— Ты споришь с Достоевским? — презрительно усмехаясь, спросил Лихо.
Я отвечал, что — да спорю и что спорить с Достоевским — это еще не идеализм.
В классе засмеялись, и Лихо побагровел. Кажется, он сразу хотел поставить мне «неуд», у него даже руки тряслись, но это было неудобно, и для приличия он задал мне еще один вопрос:
— Скажи, кого из героев Гоголя следует считать типом небокоптителя?
Я отвечал, что у Гоголя все герои — небокоптители, кроме типа Тараса Бульбы, который все—таки кое—что сделал согласно своим идеям. Но что Гоголя нельзя за это винить, потому что тогда была такая жизнь.
Лихо вытер пот и поставил мне «неуд».
— Иван Витальевич, я буду требовать, чтобы меня спросили в Академии наук, — сказал я садясь. — Мы с вами расходимся во взглядах на литературу.
Он что—то заквакал, но в это время раздался звонок.
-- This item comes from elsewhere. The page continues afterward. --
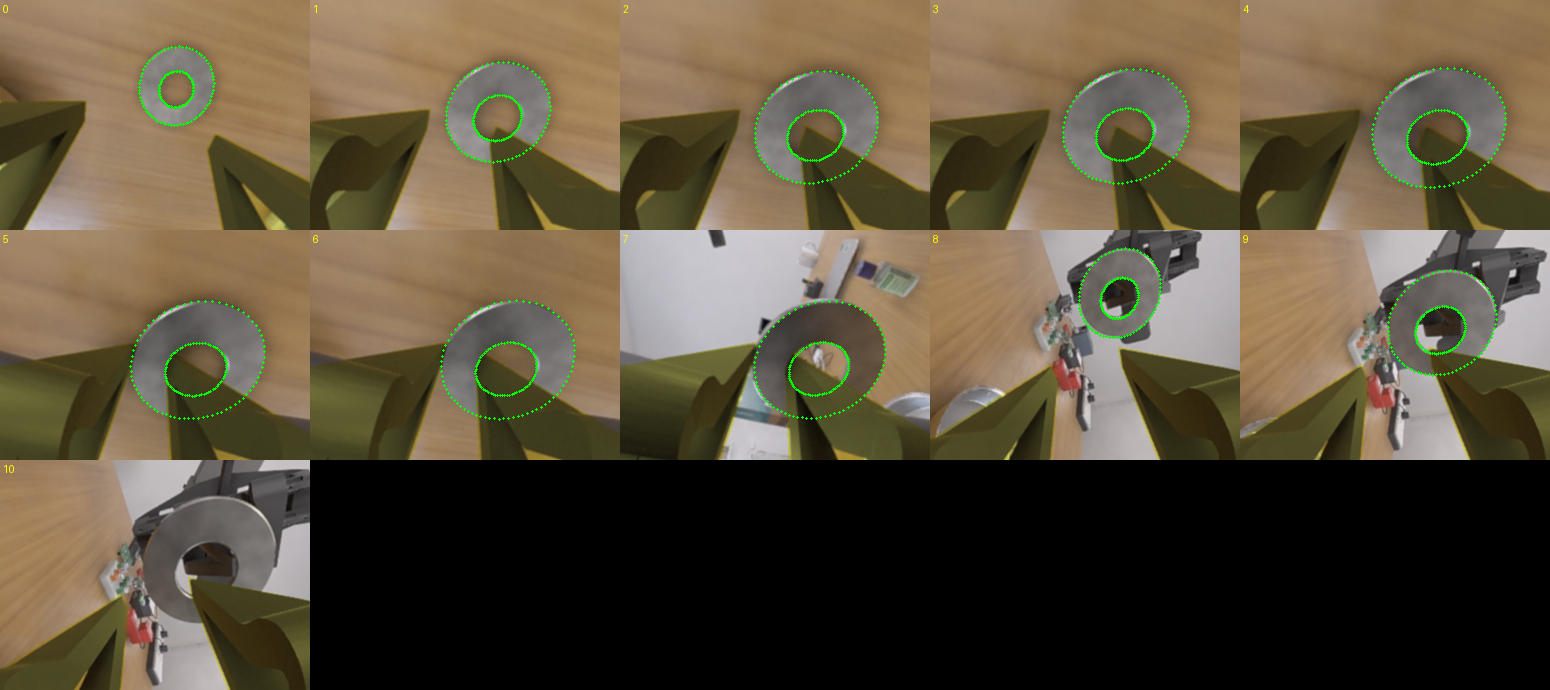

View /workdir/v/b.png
Ребята считали, что в данном случае я был совершенно прав и что Лихо не имел права ставить мне «неуд» за то, что я не согласен с Достоевским, или за то, что я считаю всех гоголевских героев небокоптителями. Валя заметил, что у Гоголя есть еще какой—то положительный тип — помещик Костанжогло из второй части «Мертвых душ», которую Гоголь сжег, но я возразил, что раз сам Гоголь ее сжег, стало быть, не о чем и говорить. Кроме того, помещик не может быть положительным типом. В эту минуту я увидел Петьку.
Это было неожиданно — Петька у нас в школе, на большой перемене!
— Петя, ты что?
— У меня тут дела, — возразил Петька и засмеялся.
— Какие дела?
— Разные. Вот хочу с тобой поговорить.
— О чем?
— Насчет Репина. Ты вчера говорил ерунду. Репин не мог не рисовать, и если бы ты ему предложил пойти в летную школу, он бы знаешь, куда тебя послал?
Я смотрел на него во все глаза.
— Вот ты, оказывается, какой!
— А что?
— Правда, больной.
Петька нахмурился.
— Нет, — сказал он с досадой. — Я тебя серьезно спрашиваю.
— Я тебя тоже серьезно спрашиваю, почему ты не в школе?
— Я сегодня мотаю, — быстро сказал Петька. — Мне нужно это обдумать, а в школе я не могу думать. Мешают.
Перемена кончилась, но он сказал, что подождет меня в красном уголке, — у нас в этот день было четыре урока.
И он действительно не ушел. Он закинул голову на спинку стула, положил руки в карманы и закрыл глаза.
— Вот ты говоришь — летчик, — сказал он, когда, вернувшись через час, я нашел его в той же позе, на том же месте. — А может быть, у тебя нет никаких данных для летчика? Ты помнишь хоть один свой поступок в жизни, по которому можно было бы судить, что из тебя выйдет летчик?
Я вспомнил свое мгновенное твердое решение ехать в Энск за Катей.